J’ai toujours apprécié la couleur, la forme, la ligne et le dessin pur pour éloigner l’approximation picturale.
Un monde difficile à conquérir pour s’affirmer en tant qu’artiste.
La peinture ne doit-elle pas dire la sensation pour être ?
Au XVIIIème siècle, Giovanni Rizzetti objectait les séparations psychologiques, séparant les sensations chromatiques en couleurs naturelles apparentes et imaginaires -1721-.
Goethe s’en est inspiré avec ses couleurs chimiques, physiques et psychologiques (spirituelles chez Kandinsky). Dans la théorie des couleurs en 1810, il retenait le schéma des couleurs fondamentales, bleu jaune et pourpre, trouvant la tension vers un perfectionnement spirituel, le pourpre, la couleur archaïque et mystique, générant le vert produit inférieur et mélange naturel.
Certains peintres interprétaient le voyage en Italie comme une mission vers “l’état des couleurs” grâce à la tension du rouge italique.
Les couleurs germaniques, elles, étaient le jaune, le bleu et le vert.
Le choix des couleurs n’est pas anodin, il véhicule des symboles et se rattache à des sentiments, à des moments de vie.
Lorsque l’on expose, on s’expose aussi, et les peintures deviennent le miroir de l’âme et du quotidien aussi, l’intensité d’un caractère qui se montre.
Le blanc symbolise le silence, la paix, le secret et la pureté, une quête vers un infini.
Les gris, la neutralité, je pense une fausse neutralité car ils sont toujours des camaïeux.
Le noir, le mystère et l’inconnu, un froid métallique, la distinction aussi.
Le rouge, l’excitation, l’amour en démesure, le besoin de montrer, le rouge bordeaux rassure.
Le vert clair, la renaissance, la candeur, la fragilité.
Le vert foncé, le classicisme, la force, le désir de puissance, pourtant dans ces infinies gammes de verts qui s’établissent dans une peinture, le besoin de changement, le vide à communiquer.
Le jaune, le besoin de partager, la fougue, c’est une des couleurs difficiles à mettre en situation car elle est très démonstrative, presque insondable.
L’orange, qui oscille toujours entre le jaune, le rouge et le gris, porte leur expression.
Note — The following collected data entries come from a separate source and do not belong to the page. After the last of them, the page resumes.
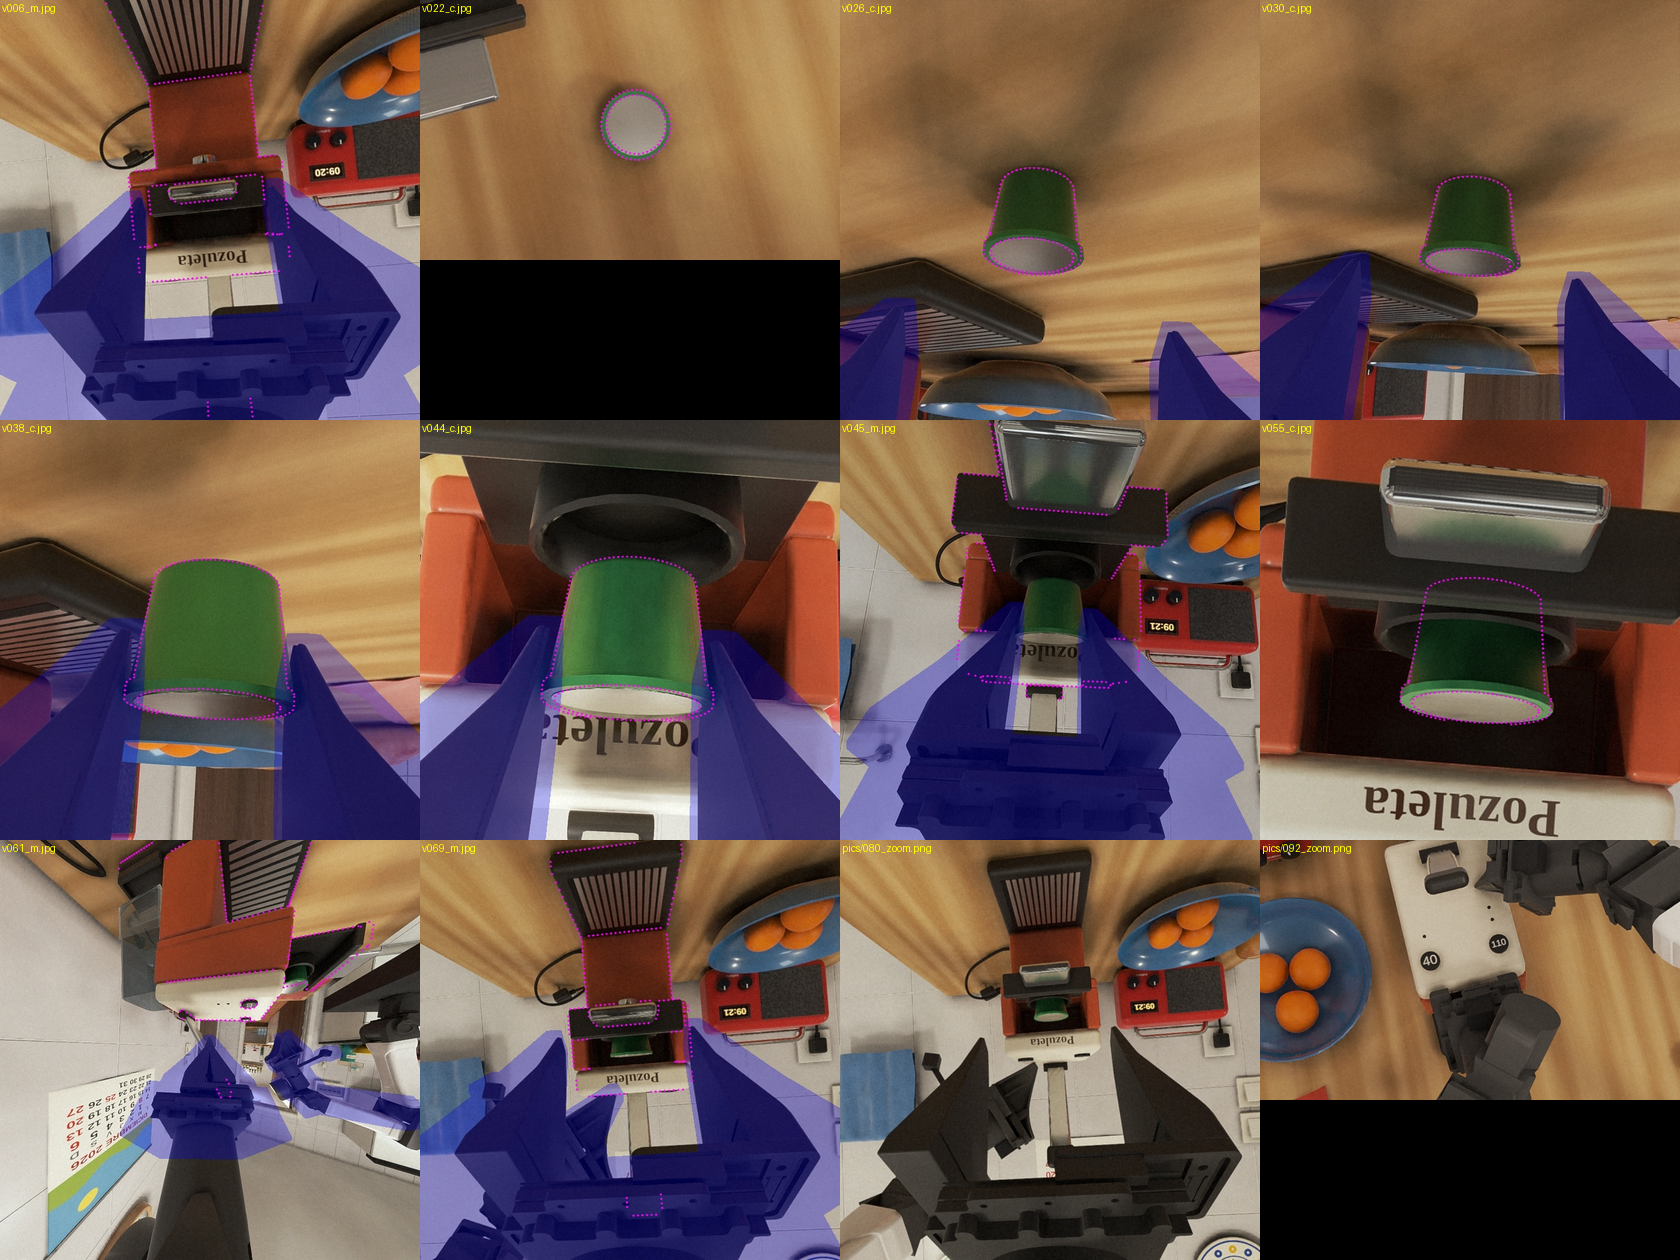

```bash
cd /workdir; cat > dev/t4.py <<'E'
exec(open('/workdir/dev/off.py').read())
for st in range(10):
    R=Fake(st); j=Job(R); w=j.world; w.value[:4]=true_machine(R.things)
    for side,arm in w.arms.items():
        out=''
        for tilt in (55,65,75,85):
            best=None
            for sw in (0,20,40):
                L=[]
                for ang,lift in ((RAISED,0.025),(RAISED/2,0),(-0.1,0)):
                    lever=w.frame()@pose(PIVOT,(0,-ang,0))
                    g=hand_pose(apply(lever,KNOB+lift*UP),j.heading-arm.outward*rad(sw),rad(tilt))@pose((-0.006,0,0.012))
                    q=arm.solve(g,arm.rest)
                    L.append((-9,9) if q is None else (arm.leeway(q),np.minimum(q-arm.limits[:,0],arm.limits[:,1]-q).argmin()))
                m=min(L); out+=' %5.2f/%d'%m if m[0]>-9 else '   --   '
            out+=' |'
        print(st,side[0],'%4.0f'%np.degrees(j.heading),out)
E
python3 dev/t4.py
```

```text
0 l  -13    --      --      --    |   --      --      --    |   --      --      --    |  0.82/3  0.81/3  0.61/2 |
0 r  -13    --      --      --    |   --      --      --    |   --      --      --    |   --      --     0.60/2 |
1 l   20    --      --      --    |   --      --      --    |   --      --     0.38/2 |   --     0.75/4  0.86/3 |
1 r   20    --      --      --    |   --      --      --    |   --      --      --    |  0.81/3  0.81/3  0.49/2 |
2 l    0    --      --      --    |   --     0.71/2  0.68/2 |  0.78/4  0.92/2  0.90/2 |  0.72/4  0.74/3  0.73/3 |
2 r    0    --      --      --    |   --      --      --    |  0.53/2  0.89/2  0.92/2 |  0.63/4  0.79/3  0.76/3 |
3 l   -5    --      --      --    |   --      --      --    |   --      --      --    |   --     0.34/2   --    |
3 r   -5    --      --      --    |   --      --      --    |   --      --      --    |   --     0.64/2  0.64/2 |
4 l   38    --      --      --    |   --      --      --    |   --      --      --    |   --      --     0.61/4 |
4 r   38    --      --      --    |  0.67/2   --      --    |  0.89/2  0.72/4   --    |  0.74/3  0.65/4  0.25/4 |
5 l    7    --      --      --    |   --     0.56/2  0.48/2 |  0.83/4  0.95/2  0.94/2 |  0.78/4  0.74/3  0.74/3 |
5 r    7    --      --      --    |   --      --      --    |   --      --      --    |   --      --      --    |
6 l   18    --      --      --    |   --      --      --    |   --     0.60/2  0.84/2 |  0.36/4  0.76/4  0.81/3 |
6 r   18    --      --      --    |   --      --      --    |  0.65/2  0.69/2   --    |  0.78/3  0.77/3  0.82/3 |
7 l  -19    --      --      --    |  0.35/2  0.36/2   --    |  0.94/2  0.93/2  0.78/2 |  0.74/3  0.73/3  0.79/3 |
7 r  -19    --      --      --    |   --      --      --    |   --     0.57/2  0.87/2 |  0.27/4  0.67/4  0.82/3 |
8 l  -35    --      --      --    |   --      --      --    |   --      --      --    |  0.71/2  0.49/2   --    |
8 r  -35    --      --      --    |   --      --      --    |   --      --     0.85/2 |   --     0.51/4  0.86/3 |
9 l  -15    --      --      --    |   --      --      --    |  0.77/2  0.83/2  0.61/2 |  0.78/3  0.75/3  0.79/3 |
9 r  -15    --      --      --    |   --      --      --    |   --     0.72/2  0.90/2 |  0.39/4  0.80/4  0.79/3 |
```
L’orange est une couleur qui boit la lumière et la fait disparaître. Gauguin s’en servait et s’en méfiera toujours. Elle est pourtant le sentiment exacerbé, elle met en évidence le sentiment, que l’on voudrait, caché.
Le bleu clair symbolise la fraîcheur, la jeunesse de sentiment, un ciel qui bouge.
Le bleu foncé, le sérieux et la rigueur, le besoin de sécurité, l’ombre colorée stable.
Le violet, la couleur de l’âme, la profondeur mystique, l’élan intérieur, la gravité.
Le brun, l’esprit terrien, le bon sens, la sobriété, la robustesse.
Toutes ces références étudiées m’ont aidé évidemment dans le temps à comprendre mon travail. Au début une rencontre avec des couleurs qui m’a conduit à atteindre la couleur pure, avec pour issue cette arrivée vers les « Whites ». L’idée du monochrome, me semblait porter en elle l’absolue conquête des couleurs toutes réunies en une, comme l’Arc-en-ciel Newtonien donnant le blanc, résultant de la combinaison de toutes les couleurs du spectre solaire, de toutes les radiations monochromatiques provenant de la décomposition de la lumière.
Robert Wilson a dit: « Il n’existe que deux sortes de lignes, les lignes droites et les lignes courbes. Il faut se décider, est-ce que je veux que cette ligne soit droite ou courbe ? Ce sont les uniques choix possibles. Le temps est un espace. L’architecture de tout n’est que cela : le temps et l’espace. Pour moi le temps est une ligne verticale, elle traverse le centre de la terre et va jusqu’au ciel, l’espace est une ligne horizontale. Ce croisement entre le temps et l’espace, c’est ainsi que l’on construit l’art. C’est la tension entre la verticale et l’horizontale qui fait la différence. »
En parallèle à mes « White » est née cette série des « In Spirit » qui se composent du dessin donnant les éléments visuels, les signes colorés et de sa complémentaire, le dessin du blanc tout autour. Le blanc n’est dans ces compositions pas un fond mais définit au contraire cette association White-Color, affirmant la perspective linéaire qui régit le trait et la perspective sensible donnée par la couleur qui est toujours à constituer, à camper.
Ma démarche faite pas à pas en partant de mon ressenti, poursuivant la forme que j’ajuste à la couleur, intime association pour négliger tout ce qui n’est pas l’ensemble.
Cette démarche est personnelle, elle représente ma manière d’accéder à l’image, de la travailler, elle n’est sûrement pas universelle, mais elle peut se partager, s’exposer.